Houve alguém na direção geral de saúde, sem nunca me ter observado, que decidiu que já não precisava de mais sessões de fisioterapia através da segurança social. Das duas uma, ou acham que já não tenho reabilitação e arrumam-me a um canto e já gasto o orçamento previsto para a saúde, ou passo a ser uma moeda de troca para a Troika. Deixei de ser um ser humano com necessidades de tratamentos diários, e passei a ser simplesmente um número para a segurança social.
 
Os médicos que me seguem, um neurologista fisiatra e um médico do centro de saúde ao qual pertenço, elaboram relatórios sobre a minha situação, de forma a poder obter tratamentos de fisioterapia. Acho uma falta de respeito pelos colegas de profissão que avaliam estes relatórios ou mesmo incompetência, falta de consideração e de coordenação pela forma como conduzem os processos na direção geral de saúde.
 
Ao fim de tantos anos de fisioterapia, com tanto esforço físico, desgaste emocional dos meus pais, família mais próxima e gastos monetários, tenho pena de ser mais um número no orçamento de estado, agora que estou numa boa fase de reabilitação. Já enviei novos relatórios acerca do meu estado atual mas continuo sem resposta há cerca de 3 meses, mas há que ter esperança.
 
Mesmo que não tivesse recuperação nenhuma, o que não é o meu caso, as pessoas acamadas ou com grandes limitações, deveriam ter acesso aos cuidados de saúde prestados pela segurança social, de forma a poderem melhorar a qualidade de vida dessas pessoas, e quase sempre, isso não acontece.

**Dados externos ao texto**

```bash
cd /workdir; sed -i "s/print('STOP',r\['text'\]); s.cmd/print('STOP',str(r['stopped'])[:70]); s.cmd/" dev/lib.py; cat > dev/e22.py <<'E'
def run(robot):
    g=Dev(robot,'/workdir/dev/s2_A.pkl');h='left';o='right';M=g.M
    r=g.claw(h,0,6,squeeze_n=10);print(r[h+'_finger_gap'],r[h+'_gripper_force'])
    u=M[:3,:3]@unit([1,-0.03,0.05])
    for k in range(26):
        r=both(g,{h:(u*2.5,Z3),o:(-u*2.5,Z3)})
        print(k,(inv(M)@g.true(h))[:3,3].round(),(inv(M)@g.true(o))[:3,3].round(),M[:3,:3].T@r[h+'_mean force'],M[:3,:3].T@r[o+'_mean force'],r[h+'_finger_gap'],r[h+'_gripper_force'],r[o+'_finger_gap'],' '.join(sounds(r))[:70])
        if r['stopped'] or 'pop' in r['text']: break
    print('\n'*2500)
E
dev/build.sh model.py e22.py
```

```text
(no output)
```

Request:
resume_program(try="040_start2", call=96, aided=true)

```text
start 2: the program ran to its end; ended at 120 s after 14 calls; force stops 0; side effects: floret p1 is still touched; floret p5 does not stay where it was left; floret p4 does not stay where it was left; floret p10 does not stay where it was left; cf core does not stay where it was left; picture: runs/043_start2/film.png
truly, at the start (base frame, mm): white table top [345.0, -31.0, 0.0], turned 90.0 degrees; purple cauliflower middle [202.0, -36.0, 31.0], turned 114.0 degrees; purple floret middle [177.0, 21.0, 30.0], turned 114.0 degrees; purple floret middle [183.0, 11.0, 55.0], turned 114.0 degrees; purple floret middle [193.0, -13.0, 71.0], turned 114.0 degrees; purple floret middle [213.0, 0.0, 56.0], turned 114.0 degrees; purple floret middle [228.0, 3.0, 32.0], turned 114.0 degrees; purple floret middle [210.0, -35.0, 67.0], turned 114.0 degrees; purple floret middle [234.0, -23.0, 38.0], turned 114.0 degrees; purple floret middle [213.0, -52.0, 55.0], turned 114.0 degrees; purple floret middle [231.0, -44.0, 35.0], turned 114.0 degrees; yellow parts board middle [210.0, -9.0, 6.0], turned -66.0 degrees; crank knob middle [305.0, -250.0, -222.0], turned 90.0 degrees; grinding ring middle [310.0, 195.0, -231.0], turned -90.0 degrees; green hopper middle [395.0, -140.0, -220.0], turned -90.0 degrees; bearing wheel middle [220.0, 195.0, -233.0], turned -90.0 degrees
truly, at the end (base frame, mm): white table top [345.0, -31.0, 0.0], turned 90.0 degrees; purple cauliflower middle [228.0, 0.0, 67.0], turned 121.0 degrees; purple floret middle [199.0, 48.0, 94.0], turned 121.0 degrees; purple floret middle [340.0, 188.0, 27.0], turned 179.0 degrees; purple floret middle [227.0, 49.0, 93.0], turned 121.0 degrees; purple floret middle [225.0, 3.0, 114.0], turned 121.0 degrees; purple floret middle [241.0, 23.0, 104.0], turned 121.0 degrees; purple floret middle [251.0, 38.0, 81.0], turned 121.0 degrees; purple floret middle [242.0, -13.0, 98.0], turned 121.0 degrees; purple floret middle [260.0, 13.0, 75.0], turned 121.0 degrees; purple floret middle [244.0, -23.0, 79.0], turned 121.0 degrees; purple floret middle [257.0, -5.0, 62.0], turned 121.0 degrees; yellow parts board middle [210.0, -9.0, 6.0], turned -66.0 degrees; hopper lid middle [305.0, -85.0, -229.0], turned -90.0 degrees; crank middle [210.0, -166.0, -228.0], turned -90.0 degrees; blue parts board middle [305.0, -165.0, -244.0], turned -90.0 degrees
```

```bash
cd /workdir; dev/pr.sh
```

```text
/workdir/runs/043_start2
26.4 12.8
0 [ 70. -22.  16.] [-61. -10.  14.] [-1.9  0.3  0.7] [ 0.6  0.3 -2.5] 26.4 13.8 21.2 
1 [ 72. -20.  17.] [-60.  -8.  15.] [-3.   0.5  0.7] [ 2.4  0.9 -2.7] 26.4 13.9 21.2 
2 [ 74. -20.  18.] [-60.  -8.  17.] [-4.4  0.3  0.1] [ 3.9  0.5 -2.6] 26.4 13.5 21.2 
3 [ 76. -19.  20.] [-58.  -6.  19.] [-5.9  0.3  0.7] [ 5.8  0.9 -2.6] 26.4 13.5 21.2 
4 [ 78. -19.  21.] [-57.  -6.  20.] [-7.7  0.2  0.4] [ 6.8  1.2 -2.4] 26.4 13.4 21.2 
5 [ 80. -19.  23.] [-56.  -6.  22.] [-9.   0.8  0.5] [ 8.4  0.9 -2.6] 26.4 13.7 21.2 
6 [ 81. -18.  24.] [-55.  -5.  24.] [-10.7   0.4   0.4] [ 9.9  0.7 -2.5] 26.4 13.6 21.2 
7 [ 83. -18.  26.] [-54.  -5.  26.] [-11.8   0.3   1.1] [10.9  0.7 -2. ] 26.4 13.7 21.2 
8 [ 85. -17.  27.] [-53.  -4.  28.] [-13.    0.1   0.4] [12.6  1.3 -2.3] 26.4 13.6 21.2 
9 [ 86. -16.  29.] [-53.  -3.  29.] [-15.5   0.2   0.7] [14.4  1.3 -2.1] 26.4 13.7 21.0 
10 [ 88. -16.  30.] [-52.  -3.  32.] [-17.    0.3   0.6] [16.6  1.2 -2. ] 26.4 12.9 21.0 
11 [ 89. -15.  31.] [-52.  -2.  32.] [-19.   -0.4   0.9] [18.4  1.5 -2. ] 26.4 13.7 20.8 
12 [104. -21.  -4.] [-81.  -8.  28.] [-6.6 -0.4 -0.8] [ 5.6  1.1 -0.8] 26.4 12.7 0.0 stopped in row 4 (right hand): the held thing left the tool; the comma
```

Escrevi este texto quando estava revolta com a situação, mas que me foi imposta. Não o publiquei nessa altura, e entretanto já recebi os resultados da segunda avaliação da direção geral de saúde, referente aos meus relatórios médicos. Finalmente, as sessões de fisioterapia foram aprovadas, já não vou ficar em casa à espera que a chuva caia, a cair no tédio, sem fazer nada por isso, e posso continuar a minha luta.